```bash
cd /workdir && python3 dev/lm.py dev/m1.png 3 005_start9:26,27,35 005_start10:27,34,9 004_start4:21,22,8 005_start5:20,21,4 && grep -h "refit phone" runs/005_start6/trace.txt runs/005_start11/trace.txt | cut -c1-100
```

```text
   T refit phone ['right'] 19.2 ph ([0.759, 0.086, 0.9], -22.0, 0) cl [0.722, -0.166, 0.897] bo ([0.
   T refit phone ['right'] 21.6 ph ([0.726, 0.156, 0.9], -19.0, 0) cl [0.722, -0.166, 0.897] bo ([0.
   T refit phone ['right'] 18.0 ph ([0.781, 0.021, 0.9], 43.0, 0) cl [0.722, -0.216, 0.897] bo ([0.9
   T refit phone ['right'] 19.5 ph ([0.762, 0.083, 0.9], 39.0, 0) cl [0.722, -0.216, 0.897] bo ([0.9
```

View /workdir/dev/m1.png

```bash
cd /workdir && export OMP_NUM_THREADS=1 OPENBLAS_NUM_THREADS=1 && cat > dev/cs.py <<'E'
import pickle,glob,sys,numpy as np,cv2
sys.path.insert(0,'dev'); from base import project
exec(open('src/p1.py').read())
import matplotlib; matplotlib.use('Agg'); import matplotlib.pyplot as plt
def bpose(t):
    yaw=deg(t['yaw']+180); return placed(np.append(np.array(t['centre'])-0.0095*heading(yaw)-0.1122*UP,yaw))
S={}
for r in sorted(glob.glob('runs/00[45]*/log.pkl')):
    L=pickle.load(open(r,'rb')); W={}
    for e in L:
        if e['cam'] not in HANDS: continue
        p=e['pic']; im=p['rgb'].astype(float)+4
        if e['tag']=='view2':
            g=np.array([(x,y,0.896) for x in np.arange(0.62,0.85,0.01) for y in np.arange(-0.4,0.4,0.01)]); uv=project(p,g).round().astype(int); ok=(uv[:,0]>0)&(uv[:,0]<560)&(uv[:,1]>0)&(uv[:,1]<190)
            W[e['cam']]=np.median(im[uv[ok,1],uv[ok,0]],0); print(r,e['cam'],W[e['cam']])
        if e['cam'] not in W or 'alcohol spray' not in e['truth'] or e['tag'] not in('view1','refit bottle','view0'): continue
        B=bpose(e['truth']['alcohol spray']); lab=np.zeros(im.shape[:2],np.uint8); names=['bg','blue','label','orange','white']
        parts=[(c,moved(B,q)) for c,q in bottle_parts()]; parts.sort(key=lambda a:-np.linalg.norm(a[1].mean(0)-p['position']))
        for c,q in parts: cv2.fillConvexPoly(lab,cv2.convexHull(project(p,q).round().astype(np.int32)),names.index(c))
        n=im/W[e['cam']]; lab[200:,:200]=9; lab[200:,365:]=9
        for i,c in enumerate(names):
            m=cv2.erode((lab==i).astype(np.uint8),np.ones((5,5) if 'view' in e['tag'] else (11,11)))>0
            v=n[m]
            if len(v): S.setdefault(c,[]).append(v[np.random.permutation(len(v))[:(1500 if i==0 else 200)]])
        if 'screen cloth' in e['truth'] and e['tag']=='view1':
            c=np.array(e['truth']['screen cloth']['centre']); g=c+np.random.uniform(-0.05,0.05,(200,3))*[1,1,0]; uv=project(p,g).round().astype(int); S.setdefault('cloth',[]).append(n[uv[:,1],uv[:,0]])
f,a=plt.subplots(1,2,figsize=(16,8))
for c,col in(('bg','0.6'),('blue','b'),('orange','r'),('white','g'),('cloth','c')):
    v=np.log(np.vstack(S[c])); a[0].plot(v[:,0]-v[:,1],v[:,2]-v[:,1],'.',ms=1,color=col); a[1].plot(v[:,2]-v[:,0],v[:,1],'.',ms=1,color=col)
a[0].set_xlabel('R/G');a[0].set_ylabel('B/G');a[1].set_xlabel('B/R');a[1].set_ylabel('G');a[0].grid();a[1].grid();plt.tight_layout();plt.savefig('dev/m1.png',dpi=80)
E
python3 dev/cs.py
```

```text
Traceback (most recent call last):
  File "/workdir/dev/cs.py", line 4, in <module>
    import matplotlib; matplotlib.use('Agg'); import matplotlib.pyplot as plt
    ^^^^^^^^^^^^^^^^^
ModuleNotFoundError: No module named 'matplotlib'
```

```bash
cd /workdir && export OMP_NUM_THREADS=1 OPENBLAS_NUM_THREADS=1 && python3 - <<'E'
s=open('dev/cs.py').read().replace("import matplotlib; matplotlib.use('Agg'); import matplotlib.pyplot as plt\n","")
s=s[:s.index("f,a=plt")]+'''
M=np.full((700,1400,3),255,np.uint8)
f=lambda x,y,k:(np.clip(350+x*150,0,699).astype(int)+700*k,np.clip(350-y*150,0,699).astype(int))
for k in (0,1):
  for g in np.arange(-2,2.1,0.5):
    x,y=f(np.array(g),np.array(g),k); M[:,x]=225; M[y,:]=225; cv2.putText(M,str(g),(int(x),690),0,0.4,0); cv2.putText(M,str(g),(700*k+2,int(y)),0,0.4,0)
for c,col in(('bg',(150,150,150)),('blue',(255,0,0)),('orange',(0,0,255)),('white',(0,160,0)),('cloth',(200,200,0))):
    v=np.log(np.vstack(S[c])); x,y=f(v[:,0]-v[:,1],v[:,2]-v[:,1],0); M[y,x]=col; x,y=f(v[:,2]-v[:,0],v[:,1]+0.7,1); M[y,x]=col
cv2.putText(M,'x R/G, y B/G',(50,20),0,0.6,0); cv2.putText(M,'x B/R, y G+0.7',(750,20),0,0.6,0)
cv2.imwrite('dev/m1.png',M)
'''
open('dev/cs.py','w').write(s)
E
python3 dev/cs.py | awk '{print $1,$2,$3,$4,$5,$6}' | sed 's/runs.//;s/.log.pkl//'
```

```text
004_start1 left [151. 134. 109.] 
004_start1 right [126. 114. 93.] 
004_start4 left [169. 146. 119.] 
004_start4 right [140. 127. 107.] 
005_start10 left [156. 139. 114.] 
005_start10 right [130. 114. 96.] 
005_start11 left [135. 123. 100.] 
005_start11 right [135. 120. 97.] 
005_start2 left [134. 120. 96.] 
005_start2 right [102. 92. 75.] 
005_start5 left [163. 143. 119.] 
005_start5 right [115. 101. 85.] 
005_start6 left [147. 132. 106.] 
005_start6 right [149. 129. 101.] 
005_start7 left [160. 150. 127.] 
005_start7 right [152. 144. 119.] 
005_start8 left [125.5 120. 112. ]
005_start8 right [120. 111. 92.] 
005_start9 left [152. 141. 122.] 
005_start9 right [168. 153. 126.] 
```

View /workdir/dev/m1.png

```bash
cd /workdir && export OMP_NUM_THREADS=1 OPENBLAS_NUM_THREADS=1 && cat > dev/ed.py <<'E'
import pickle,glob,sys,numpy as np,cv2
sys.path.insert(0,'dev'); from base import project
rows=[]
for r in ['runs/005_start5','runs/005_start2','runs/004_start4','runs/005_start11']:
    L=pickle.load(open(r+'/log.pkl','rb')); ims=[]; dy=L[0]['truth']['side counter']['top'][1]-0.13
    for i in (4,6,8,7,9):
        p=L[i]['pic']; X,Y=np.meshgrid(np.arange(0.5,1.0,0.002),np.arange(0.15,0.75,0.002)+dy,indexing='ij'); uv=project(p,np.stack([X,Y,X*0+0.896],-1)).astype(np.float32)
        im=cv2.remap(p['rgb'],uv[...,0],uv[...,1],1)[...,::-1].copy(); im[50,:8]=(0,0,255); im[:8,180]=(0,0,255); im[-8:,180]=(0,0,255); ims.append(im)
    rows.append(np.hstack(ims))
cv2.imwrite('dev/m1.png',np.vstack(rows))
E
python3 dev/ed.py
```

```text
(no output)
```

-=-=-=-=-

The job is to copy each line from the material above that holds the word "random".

            if len(v): S.setdefault(c,[]).append(v[np.random.permutation(len(v))[:(1500 if i==0 else 200)]])
            c=np.array(e['truth']['screen cloth']['centre']); g=c+np.random.uniform(-0.05,0.05,(200,3))*[1,1,0]; uv=project(p,g).round().astype(int); S.setdefault('cloth',[]).append(n[uv[:,1],uv[:,0]])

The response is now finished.